Da spielt das Orca zweifelsohne die erste Geige. Was für ein leichter Schnitt. So hab ich das selten erlebt. Geometrisch ausgereizt geschliffen, bei gleichzeitig stellenweise ( nicht im vorderen 1/3 der Klinge ) stark reduzierter Haftung und exzellenter Gleitfähigkeit ergibt das einen luftig-leichten Schnitt selbst durch dicke und knackfrische 6° kalte Möhren das selbst einem Dünnschlifffreak wie mir mal kurz der Mund offen steht. Das Orca ist unzweifelhaft eines der schneidfähigsten Messer, dass ich je in der Hand hatte. Ich würde sagen es liegt, wenn alles passt, gefühlt vielleicht eine Haaresbreite vor meinem alten Kamo und ich meine, die Patina der rostenden Flanken schluckt das letzte Quentchen Gleitfähigkeit, die es braucht um mit dem Orca-Bunka an dessen besten Momenten gleichauf zu sein. So meine Theorie. Das man Differenzen von 0,06mm zu 0,08mm an der Wate beim Schnitt erspürt, ist aus meiner Sicht unmöglich, also Voodoo, Voodoo!
Kehl Orca...
Hingegen ein Test mit einem Küchentuch beim Abtrocknen zeigt die spürbaren Unterschiede einer gleichen oder sehr ähnlicher Oberflächengestaltung, wenn eine Flanke davon patiniert ist und die andere nicht. Die patinierte Fläche ist stumpfer und diese stumpfe Fläche lässt manches Schnittgut schlechter gleiten. Aber wo Schatten ist, muss es auch Licht geben. Mein altes Kamo hat den besseren FR! Zumindest im ersten Klingendrittel. Da ist der Anschliff vom Orca für Vorteile in dieser Eigenschaft zu hoch und glatt, Möhrenscheiben kleben an dieser Stelle deutlich fester an, als bei meinem Kamo, aber in der Mitte schliesst das Orca wieder auf.

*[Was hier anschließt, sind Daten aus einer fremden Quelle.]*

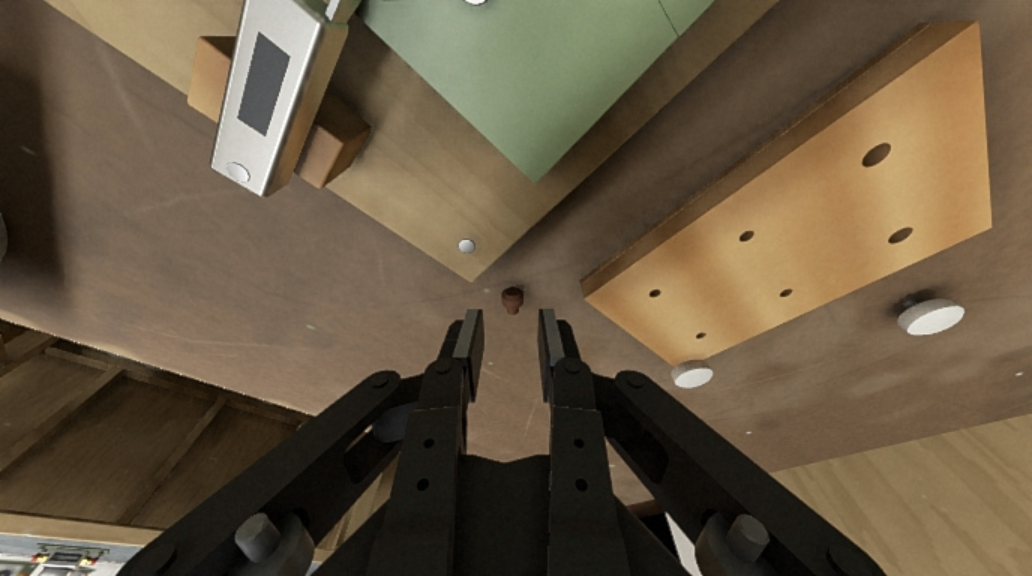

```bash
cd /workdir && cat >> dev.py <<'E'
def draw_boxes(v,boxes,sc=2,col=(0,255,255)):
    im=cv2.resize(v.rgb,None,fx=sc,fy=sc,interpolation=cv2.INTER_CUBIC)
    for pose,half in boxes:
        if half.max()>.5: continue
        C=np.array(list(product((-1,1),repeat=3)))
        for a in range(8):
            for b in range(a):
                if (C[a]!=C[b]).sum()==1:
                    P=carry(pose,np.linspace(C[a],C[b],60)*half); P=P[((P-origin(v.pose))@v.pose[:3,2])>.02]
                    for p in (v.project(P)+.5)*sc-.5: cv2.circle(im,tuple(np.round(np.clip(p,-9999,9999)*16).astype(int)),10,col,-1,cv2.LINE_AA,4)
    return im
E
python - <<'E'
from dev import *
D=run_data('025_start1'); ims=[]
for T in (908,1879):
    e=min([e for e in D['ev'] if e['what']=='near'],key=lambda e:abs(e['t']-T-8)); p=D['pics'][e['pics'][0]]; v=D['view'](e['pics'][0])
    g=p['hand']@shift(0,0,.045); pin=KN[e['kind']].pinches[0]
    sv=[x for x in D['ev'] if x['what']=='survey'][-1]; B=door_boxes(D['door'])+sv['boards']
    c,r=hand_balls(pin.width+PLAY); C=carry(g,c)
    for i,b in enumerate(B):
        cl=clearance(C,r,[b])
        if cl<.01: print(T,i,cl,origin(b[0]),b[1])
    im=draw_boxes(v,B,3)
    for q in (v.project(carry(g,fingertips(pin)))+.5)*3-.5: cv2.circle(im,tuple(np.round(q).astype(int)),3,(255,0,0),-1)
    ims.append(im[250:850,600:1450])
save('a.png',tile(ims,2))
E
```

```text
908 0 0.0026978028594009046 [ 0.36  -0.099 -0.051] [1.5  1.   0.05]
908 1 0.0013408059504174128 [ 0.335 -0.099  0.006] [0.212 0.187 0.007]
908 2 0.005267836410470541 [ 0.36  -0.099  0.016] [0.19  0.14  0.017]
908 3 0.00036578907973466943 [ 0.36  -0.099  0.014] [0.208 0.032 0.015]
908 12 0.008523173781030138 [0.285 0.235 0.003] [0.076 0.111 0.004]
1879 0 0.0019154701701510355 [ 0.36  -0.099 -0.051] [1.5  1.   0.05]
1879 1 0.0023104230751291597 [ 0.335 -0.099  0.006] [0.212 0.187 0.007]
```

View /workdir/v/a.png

Was mich am Orca stört ist der sorglos eingebrachte Erl und die unsauberen Materialübergänge am Griff, aber das wurde bereits besprochen und kritisiert. Bei einem 300,- Euro Messer von solcher Schneidfähigkeit ist das mehr als ein Makel und trübt das ansonsten exzellente Gesamtbild ein. Das „de Luxe" darf sich nicht nur auf die Materialwahl der einzelnen Teile beziehen, sondern muss sich auch in der Fertigungsqualität zeigen und hier gehört noch nachjustiert!
Ausser Konkurrenz habe ich noch mein Ashi-Schweden-Santoku und mein Itinomonn KU antreten lassen. Die gewonnene Erkenntnis nach sechs zum Teil völlig unterschiedlichen Messerkonzepten unter der Überschrift „Santoku“ zeigt wieder mal, das die Vielfalt und die Unterschiede nur im ( direkten ) Vergleich und in der Hand gehalten und damit geschnitten „be-griffen“ und erfahren werden kann. Jede noch so detaillierte und akribisch verfasste Beschreibung ersetzt nicht den gefühlten Schnitt, nicht das Feeling in der Hand und den einsetzenden „Flow“ wenn man mal wieder grinsend und konzentriert seine eigene Schnitttechnik bewundert!